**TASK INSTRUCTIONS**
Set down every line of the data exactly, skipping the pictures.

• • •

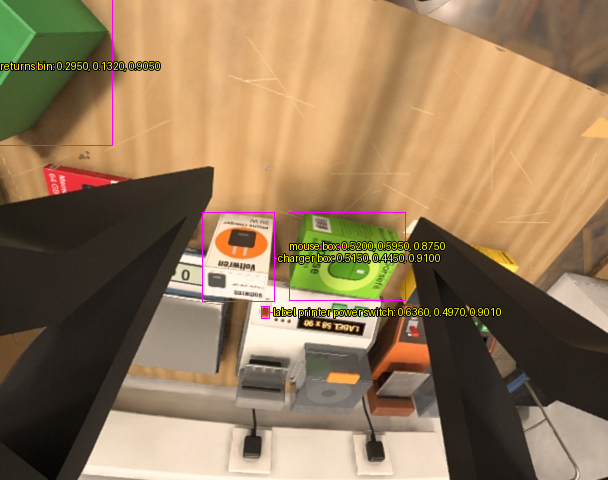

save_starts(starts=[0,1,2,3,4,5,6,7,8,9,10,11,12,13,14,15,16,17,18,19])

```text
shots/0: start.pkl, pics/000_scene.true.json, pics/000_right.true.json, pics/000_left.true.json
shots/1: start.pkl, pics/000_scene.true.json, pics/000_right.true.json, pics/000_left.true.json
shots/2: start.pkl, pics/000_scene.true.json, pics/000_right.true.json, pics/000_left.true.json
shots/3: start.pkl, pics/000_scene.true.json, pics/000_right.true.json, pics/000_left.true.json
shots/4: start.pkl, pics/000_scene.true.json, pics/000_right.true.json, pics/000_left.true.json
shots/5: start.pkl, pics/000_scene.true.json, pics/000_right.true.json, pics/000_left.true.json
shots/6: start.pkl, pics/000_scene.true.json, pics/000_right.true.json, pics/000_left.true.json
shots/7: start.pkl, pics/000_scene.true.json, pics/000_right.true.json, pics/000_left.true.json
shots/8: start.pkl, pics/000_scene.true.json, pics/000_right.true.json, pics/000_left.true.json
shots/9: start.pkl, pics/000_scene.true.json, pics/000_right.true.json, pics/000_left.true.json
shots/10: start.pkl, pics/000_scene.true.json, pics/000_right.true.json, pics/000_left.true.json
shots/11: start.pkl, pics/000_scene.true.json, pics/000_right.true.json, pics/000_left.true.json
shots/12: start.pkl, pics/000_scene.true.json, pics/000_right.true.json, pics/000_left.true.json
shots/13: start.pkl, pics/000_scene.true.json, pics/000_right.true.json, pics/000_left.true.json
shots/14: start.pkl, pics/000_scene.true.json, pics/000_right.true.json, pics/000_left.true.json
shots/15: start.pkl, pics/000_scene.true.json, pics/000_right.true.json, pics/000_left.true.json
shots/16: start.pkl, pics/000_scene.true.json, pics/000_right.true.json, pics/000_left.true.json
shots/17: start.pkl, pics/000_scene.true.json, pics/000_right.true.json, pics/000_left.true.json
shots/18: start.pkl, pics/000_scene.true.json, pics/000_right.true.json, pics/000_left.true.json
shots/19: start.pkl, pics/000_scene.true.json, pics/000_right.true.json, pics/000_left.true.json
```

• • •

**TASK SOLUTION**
save_starts(starts=[0,1,2,3,4,5,6,7,8,9,10,11,12,13,14,15,16,17,18,19])

```text
shots/0: start.pkl, pics/000_scene.true.json, pics/000_right.true.json, pics/000_left.true.json
shots/1: start.pkl, pics/000_scene.true.json, pics/000_right.true.json, pics/000_left.true.json
shots/2: start.pkl, pics/000_scene.true.json, pics/000_right.true.json, pics/000_left.true.json
shots/3: start.pkl, pics/000_scene.true.json, pics/000_right.true.json, pics/000_left.true.json
shots/4: start.pkl, pics/000_scene.true.json, pics/000_right.true.json, pics/000_left.true.json
shots/5: start.pkl, pics/000_scene.true.json, pics/000_right.true.json, pics/000_left.true.json
shots/6: start.pkl, pics/000_scene.true.json, pics/000_right.true.json, pics/000_left.true.json
shots/7: start.pkl, pics/000_scene.true.json, pics/000_right.true.json, pics/000_left.true.json
shots/8: start.pkl, pics/000_scene.true.json, pics/000_right.true.json, pics/000_left.true.json
shots/9: start.pkl, pics/000_scene.true.json, pics/000_right.true.json, pics/000_left.true.json
shots/10: start.pkl, pics/000_scene.true.json, pics/000_right.true.json, pics/000_left.true.json
shots/11: start.pkl, pics/000_scene.true.json, pics/000_right.true.json, pics/000_left.true.json
shots/12: start.pkl, pics/000_scene.true.json, pics/000_right.true.json, pics/000_left.true.json
shots/13: start.pkl, pics/000_scene.true.json, pics/000_right.true.json, pics/000_left.true.json
shots/14: start.pkl, pics/000_scene.true.json, pics/000_right.true.json, pics/000_left.true.json
shots/15: start.pkl, pics/000_scene.true.json, pics/000_right.true.json, pics/000_left.true.json
shots/16: start.pkl, pics/000_scene.true.json, pics/000_right.true.json, pics/000_left.true.json
shots/17: start.pkl, pics/000_scene.true.json, pics/000_right.true.json, pics/000_left.true.json
shots/18: start.pkl, pics/000_scene.true.json, pics/000_right.true.json, pics/000_left.true.json
shots/19: start.pkl, pics/000_scene.true.json, pics/000_right.true.json, pics/000_left.true.json
```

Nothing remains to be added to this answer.